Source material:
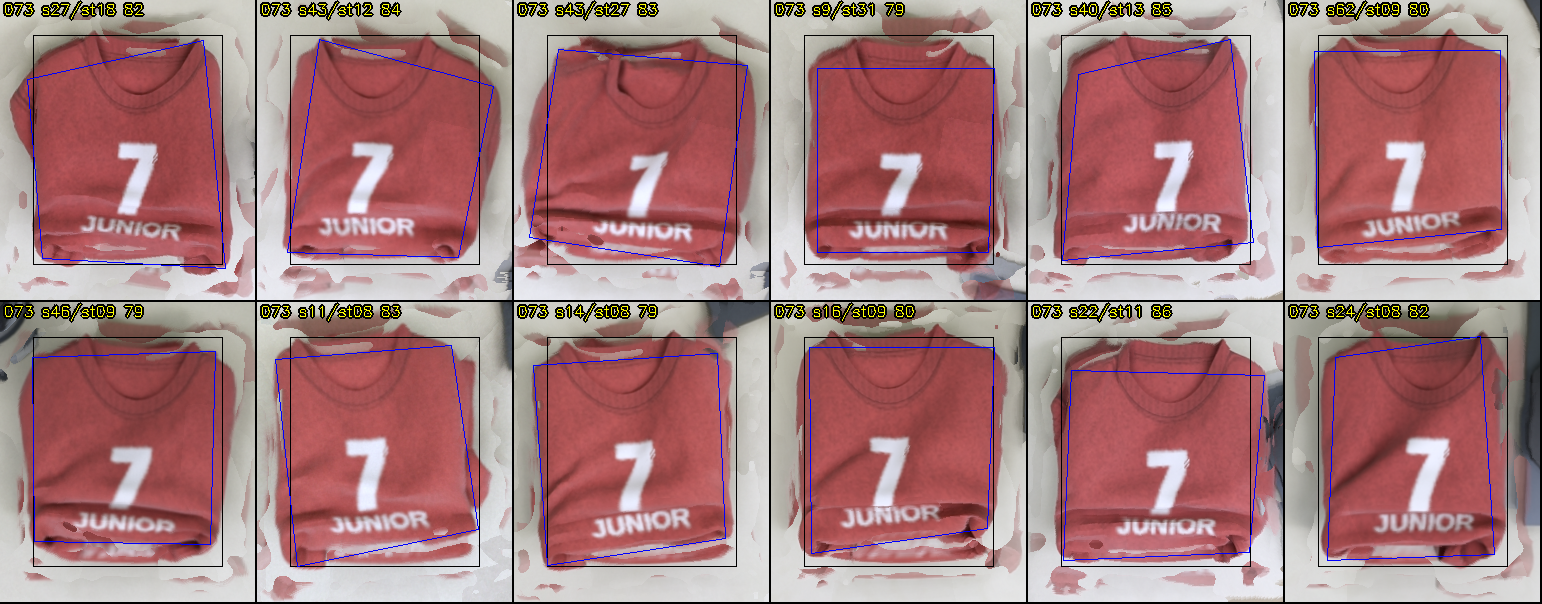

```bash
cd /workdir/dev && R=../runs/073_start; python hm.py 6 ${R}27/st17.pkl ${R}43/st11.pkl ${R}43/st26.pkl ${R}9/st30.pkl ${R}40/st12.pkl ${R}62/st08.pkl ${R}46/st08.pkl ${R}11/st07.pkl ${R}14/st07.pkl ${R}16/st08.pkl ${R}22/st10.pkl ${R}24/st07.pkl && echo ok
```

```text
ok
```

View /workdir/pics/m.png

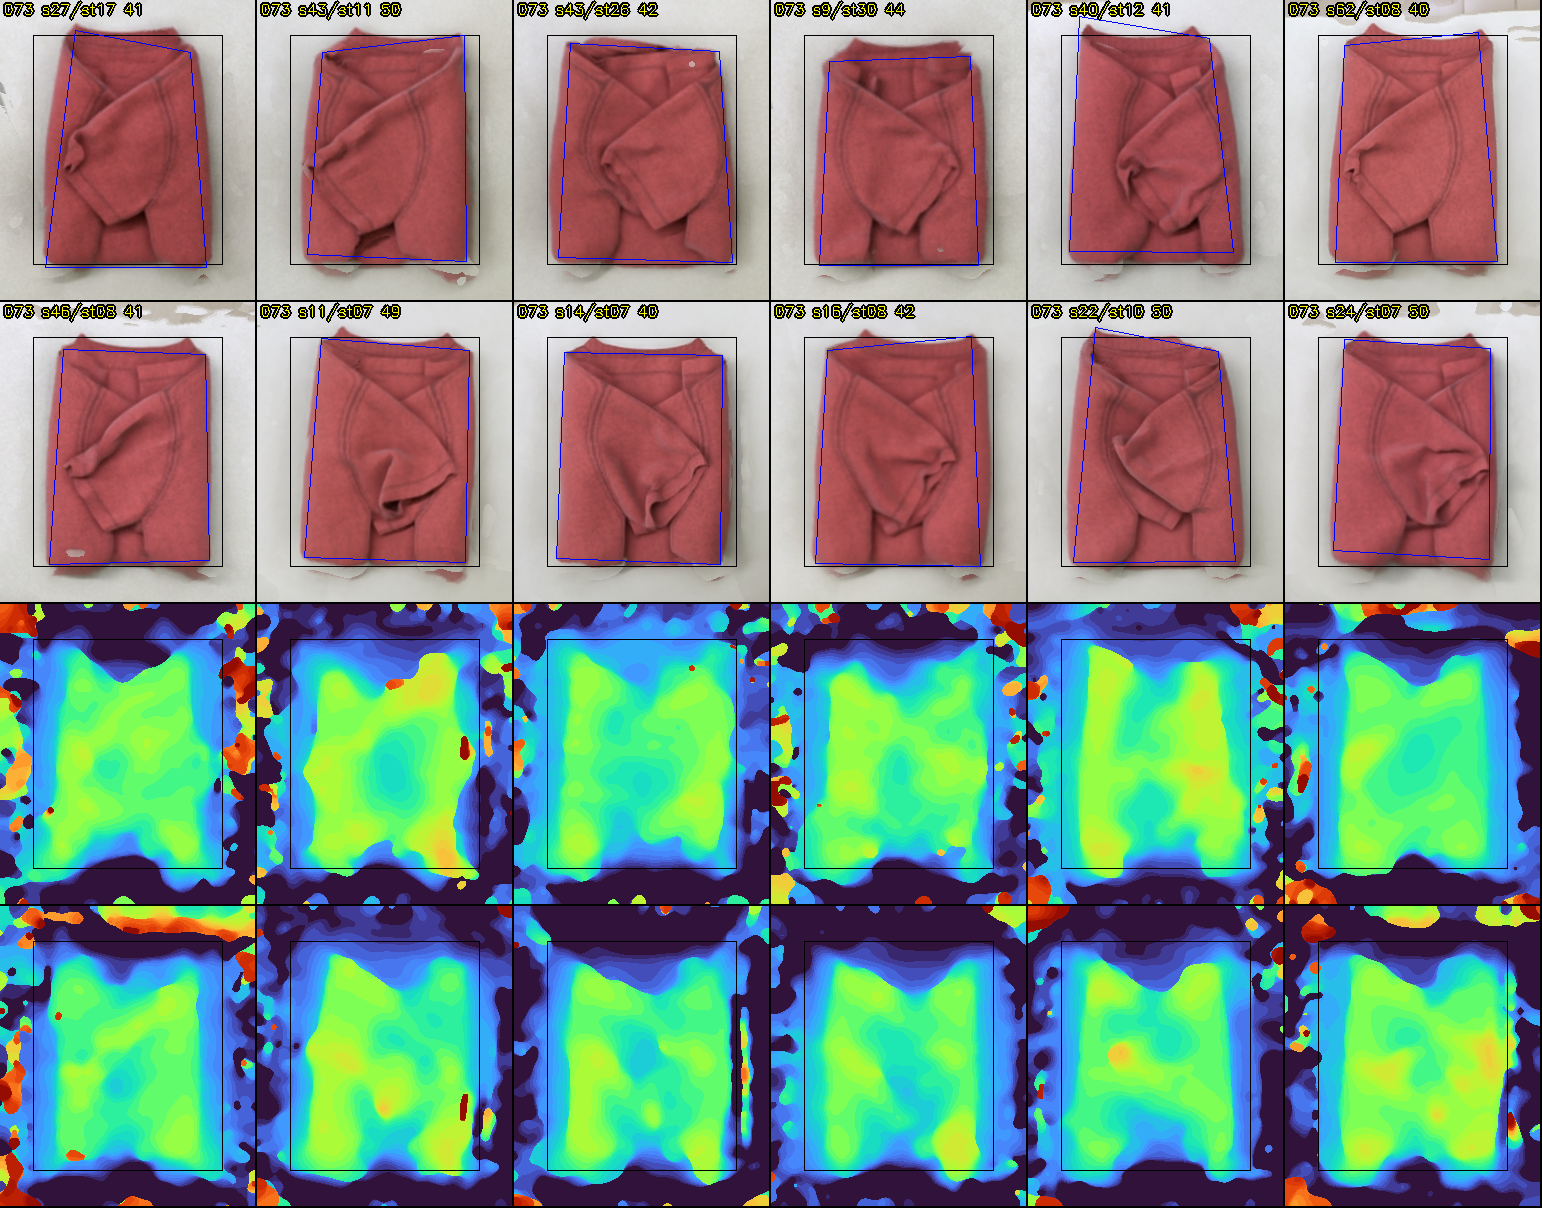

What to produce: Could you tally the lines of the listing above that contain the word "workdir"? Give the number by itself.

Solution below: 2